Dard Hunter was born on November 29, 1883 into an Ohio family with a long tradition of printing and publishing. His given name was William Joseph. The origin of the nickname "Dard" remains unknown. Seeking a career in art, he joined Elbert Hubbard's Roycrofters in East Aurora, New York, in 1904. As a leading proponent of America's Arts and Crafts Movement, Hubbard encouraged Hunter to develop his artistic talents in many media, including graphic design, stained glass, and metalwork. Hunter is now considered one of the movement's greatest artists.

Dard Hunter's Introduction to Papermaking

In 1911, Dard Hunter visited London, where he became fascinated with early European papermaking and printing. He returned to America to set up a shop in Marlborough-on-Hudson, New York. In printing his first book in 1915, The Etching of Figures by William Bradley, Hunter continued to practice the creed of the Arts and Crafts Movement, whose proponents believed that a hand-crafted object was inherently more desirable, beautiful, serviceable, and worthy of human endeavor than anything made by a machine.

Dard Hunter, Paper Historian

After moving to Chillicothe, Ohio, in 1919, Hunter decided to devote his life to researching, collecting, writing, and publishing the world's history of hand papermaking and printing. Over the next ten years, he published three limited-edition books at his Mountain House Press. Their titles were Old Papermaking (1923), Literature of Papermaking (1925), and Primitive Papermaking (1927). In 1928, he started up a second paper mill in Lime Rock, Connecticut. Although a commercial failure, Hunter's Lime Rock Mill nevertheless became the inspiration for many of the successful handmade paper mills in the United States today.

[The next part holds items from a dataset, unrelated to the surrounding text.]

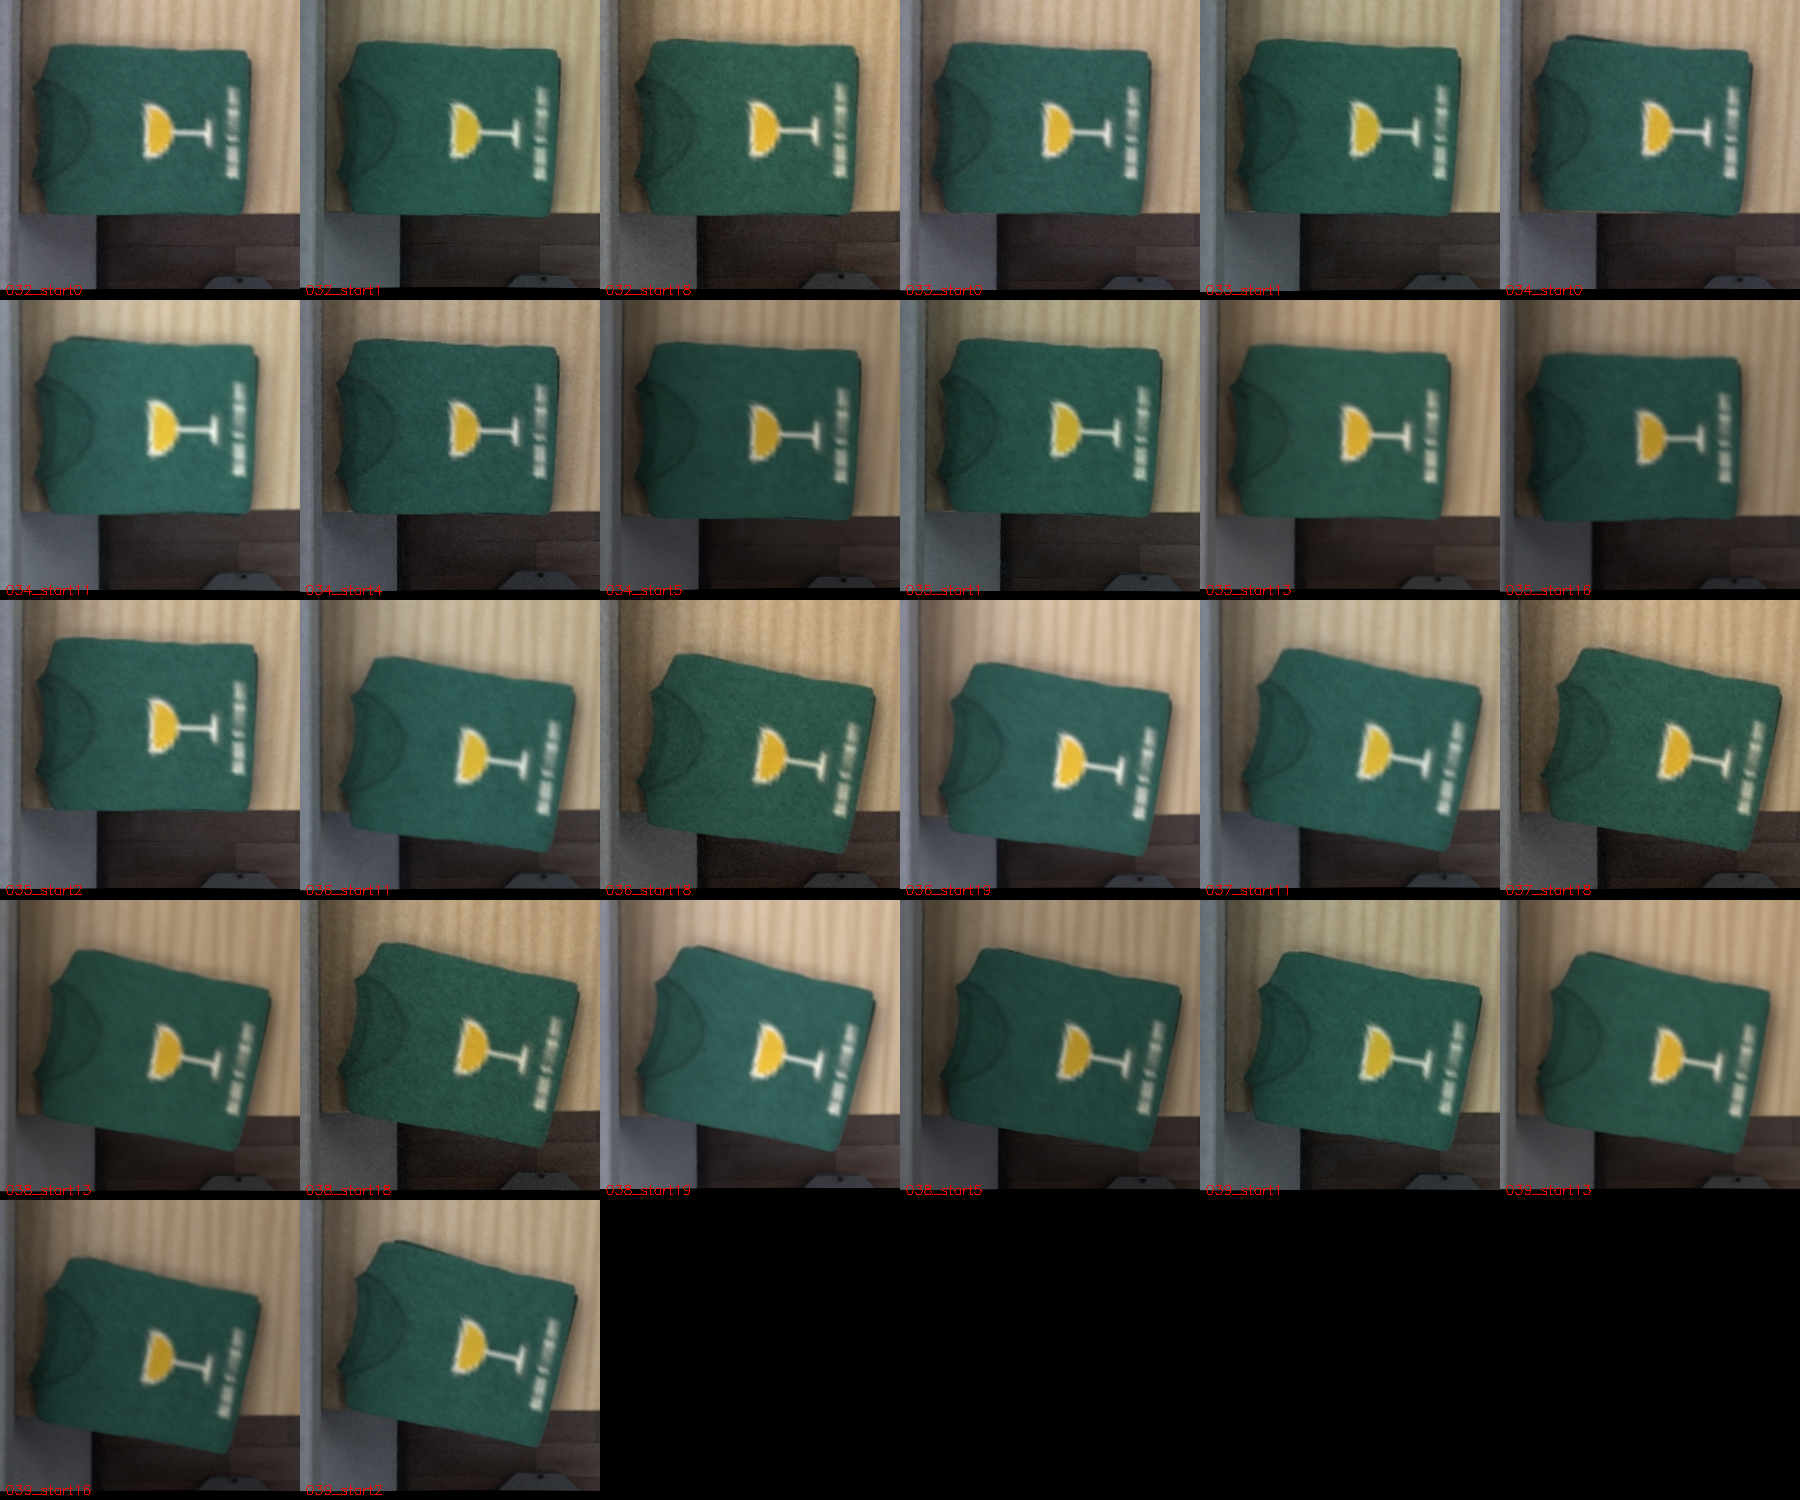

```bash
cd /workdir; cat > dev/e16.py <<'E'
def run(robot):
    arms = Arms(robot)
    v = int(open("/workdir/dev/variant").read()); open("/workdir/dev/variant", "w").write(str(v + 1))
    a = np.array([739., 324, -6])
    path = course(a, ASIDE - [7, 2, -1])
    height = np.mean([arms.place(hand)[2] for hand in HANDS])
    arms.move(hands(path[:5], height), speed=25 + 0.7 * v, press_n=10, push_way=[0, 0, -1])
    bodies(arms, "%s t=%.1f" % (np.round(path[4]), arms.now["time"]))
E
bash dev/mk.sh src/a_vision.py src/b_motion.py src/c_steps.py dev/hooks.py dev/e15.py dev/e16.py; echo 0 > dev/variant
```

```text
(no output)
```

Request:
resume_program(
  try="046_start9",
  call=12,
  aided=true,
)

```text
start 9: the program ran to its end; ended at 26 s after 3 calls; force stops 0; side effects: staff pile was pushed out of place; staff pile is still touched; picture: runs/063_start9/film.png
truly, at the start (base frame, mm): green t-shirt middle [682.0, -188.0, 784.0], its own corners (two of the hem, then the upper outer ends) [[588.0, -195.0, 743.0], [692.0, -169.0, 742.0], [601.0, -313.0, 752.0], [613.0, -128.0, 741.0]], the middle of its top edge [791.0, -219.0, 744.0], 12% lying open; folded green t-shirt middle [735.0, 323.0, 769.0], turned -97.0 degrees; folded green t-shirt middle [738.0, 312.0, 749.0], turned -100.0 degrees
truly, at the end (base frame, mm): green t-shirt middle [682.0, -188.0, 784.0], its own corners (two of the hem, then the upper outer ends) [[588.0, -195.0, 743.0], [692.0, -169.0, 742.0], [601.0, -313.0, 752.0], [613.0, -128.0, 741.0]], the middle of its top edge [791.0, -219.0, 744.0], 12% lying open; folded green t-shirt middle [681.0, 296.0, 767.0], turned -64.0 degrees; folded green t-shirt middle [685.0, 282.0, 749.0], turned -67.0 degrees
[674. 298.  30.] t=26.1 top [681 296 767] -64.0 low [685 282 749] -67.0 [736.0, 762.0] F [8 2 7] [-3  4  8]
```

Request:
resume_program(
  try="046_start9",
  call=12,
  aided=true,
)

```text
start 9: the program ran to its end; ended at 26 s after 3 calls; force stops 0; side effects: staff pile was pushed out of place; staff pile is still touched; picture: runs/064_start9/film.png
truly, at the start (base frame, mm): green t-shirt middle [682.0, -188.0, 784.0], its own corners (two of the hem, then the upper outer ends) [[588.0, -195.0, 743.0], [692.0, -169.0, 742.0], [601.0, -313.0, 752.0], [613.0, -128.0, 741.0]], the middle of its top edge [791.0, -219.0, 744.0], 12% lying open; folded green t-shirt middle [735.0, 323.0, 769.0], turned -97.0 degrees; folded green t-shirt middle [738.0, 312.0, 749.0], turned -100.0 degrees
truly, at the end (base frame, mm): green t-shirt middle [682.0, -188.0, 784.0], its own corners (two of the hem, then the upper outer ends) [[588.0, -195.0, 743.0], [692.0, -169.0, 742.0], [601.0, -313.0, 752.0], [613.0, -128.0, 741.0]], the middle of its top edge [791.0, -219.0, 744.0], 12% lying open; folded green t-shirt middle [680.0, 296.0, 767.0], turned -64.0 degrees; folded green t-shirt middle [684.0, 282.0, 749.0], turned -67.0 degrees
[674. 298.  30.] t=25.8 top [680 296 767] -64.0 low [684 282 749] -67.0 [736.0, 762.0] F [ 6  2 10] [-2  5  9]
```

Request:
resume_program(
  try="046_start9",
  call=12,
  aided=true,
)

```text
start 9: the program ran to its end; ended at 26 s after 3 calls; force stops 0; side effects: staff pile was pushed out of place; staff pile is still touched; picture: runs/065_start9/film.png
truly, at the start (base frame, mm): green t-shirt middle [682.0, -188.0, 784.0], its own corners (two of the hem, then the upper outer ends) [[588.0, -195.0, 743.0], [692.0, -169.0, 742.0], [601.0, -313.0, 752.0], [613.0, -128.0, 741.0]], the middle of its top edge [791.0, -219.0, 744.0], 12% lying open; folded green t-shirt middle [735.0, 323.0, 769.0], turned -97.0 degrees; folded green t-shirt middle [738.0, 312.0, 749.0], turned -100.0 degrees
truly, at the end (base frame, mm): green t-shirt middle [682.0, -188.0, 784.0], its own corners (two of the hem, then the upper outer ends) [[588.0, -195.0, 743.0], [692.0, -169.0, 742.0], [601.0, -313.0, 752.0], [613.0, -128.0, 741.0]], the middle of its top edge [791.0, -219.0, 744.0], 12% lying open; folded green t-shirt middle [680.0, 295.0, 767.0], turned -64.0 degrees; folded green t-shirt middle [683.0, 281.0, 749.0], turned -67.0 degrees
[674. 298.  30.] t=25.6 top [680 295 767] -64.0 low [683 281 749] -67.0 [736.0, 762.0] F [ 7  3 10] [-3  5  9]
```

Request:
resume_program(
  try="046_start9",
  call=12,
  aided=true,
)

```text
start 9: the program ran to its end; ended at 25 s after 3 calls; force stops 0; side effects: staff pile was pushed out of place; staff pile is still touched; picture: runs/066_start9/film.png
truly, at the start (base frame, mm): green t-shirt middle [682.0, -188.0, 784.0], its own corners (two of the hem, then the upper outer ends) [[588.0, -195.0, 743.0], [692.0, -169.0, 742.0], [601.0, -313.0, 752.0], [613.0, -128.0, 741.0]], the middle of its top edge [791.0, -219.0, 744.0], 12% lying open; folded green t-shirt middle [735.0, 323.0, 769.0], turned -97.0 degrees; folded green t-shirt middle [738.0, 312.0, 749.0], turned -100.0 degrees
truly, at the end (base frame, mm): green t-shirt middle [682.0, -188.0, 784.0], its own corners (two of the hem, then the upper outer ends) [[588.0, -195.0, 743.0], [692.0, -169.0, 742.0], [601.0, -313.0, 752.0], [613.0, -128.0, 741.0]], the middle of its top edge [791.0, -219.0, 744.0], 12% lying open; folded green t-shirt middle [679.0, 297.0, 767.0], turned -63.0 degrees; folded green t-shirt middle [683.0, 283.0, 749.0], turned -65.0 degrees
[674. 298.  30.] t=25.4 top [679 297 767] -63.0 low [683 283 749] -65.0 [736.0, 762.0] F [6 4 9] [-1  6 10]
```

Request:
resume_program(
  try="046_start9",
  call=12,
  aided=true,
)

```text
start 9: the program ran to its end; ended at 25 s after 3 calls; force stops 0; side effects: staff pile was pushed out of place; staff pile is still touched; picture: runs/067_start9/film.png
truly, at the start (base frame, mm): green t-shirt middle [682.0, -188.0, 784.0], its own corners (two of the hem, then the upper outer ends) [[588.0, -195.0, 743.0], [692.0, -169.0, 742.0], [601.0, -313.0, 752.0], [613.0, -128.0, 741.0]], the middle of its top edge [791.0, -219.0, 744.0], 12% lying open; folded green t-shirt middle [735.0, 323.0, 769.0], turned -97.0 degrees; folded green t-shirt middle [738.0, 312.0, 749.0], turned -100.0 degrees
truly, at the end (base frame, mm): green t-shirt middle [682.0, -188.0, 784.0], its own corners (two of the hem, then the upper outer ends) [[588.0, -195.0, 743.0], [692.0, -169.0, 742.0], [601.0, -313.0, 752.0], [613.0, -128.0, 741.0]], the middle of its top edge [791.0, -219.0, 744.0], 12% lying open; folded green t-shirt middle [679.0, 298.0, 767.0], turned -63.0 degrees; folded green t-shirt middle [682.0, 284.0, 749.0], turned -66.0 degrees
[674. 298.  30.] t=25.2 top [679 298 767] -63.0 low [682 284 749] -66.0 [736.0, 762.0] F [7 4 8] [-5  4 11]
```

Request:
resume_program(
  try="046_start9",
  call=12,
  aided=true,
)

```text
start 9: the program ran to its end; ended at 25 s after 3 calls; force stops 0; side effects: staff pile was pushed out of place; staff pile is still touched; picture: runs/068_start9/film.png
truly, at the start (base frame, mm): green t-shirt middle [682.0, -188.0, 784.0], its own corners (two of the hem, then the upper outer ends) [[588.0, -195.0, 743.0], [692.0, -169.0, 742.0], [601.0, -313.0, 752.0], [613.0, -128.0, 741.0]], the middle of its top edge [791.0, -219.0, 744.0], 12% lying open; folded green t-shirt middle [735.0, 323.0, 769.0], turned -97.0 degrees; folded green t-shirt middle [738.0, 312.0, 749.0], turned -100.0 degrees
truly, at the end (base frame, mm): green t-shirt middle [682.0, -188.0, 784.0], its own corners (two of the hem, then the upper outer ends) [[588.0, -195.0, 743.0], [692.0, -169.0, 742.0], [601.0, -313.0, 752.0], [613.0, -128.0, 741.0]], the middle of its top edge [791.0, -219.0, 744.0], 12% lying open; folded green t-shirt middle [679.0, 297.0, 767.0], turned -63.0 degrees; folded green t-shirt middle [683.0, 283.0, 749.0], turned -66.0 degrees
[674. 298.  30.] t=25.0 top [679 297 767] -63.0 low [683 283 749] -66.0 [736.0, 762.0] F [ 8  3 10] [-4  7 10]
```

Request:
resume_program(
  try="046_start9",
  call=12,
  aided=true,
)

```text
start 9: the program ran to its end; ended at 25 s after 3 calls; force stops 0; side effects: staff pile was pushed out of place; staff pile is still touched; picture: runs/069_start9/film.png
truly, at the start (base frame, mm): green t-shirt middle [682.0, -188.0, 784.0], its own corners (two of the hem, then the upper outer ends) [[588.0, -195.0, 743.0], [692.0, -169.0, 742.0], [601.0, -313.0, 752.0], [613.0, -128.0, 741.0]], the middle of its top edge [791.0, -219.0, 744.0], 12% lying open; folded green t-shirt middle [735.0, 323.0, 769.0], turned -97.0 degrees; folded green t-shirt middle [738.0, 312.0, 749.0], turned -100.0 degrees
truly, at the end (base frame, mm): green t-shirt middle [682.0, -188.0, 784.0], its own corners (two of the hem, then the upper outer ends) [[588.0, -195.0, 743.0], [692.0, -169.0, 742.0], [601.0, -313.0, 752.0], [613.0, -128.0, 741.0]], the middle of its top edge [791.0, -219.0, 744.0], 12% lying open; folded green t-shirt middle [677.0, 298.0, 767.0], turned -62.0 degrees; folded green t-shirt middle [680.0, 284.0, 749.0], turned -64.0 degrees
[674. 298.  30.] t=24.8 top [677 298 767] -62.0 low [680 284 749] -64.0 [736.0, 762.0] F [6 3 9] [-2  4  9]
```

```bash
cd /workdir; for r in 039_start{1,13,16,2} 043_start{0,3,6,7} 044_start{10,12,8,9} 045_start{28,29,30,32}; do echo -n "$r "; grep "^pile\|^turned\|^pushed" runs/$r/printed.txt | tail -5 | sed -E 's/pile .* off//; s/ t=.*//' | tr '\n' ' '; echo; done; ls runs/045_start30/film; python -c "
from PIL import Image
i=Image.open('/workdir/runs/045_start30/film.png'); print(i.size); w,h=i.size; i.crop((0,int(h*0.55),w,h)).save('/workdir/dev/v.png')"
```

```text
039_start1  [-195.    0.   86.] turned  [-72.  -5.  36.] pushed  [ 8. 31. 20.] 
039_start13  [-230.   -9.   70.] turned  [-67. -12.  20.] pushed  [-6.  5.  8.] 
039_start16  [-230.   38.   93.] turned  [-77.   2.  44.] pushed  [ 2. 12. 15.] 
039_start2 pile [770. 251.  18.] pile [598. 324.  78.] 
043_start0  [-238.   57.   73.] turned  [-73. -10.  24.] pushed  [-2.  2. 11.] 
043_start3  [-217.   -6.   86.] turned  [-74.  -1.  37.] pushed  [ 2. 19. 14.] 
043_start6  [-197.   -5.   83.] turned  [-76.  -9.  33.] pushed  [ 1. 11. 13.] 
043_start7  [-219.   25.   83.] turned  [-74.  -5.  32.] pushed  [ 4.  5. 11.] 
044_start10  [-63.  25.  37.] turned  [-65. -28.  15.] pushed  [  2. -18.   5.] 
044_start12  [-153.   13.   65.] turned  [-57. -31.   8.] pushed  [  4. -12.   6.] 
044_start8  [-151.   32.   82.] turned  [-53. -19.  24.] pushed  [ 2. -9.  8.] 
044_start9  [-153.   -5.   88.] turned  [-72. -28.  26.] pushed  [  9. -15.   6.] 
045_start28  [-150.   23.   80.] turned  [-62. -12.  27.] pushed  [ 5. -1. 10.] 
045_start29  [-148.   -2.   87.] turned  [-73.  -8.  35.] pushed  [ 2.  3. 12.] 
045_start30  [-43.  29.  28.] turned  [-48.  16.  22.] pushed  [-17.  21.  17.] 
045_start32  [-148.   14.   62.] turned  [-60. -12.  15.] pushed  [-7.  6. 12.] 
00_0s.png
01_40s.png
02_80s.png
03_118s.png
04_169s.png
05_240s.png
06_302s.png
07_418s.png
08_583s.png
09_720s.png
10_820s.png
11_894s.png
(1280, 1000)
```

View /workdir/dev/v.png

The Dard Hunter Paper Museum

Although Dard Hunter had originally intended to establish a museum in the Lime Rock mill for his large collection of books and artifacts, the Dard Hunter Paper Museum first opened in 1939 at the Massachusetts Institute of Technology in Cambridge. In the Museum's brochure, Hunter stated that the Paper Museum was established "...with the hope of stimulating interest in the ancient craft of papermaking and promoting understanding of present-day paper and its relation to the graphic arts." In 1954, the Museum was acquired by The Institute of Paper Chemistry (now IPST), which was then located in Appleton, Wisconsin. Dard Hunter was named the Museum's Honorary Curator.

Dard Hunter's Legacy

By the time of his death on February 20, 1966, Dard Hunter was responsible for a renaissance in hand papermaking and printing. From 1923 to 1950, his Mountain Home Press produced eight limited-edition books that stand as testaments to his devotion and perseverance. Today, most of the historians and artisans interested in papermaking and printing were directly inspired by Hunter. To the public, the Dard Hunter Collection in the Robert C. Williams Paper Museum represents an invaluable and irreplaceable legacy, because most of the world's cultural history is borne by this seemingly fragile and insignificant material - paper.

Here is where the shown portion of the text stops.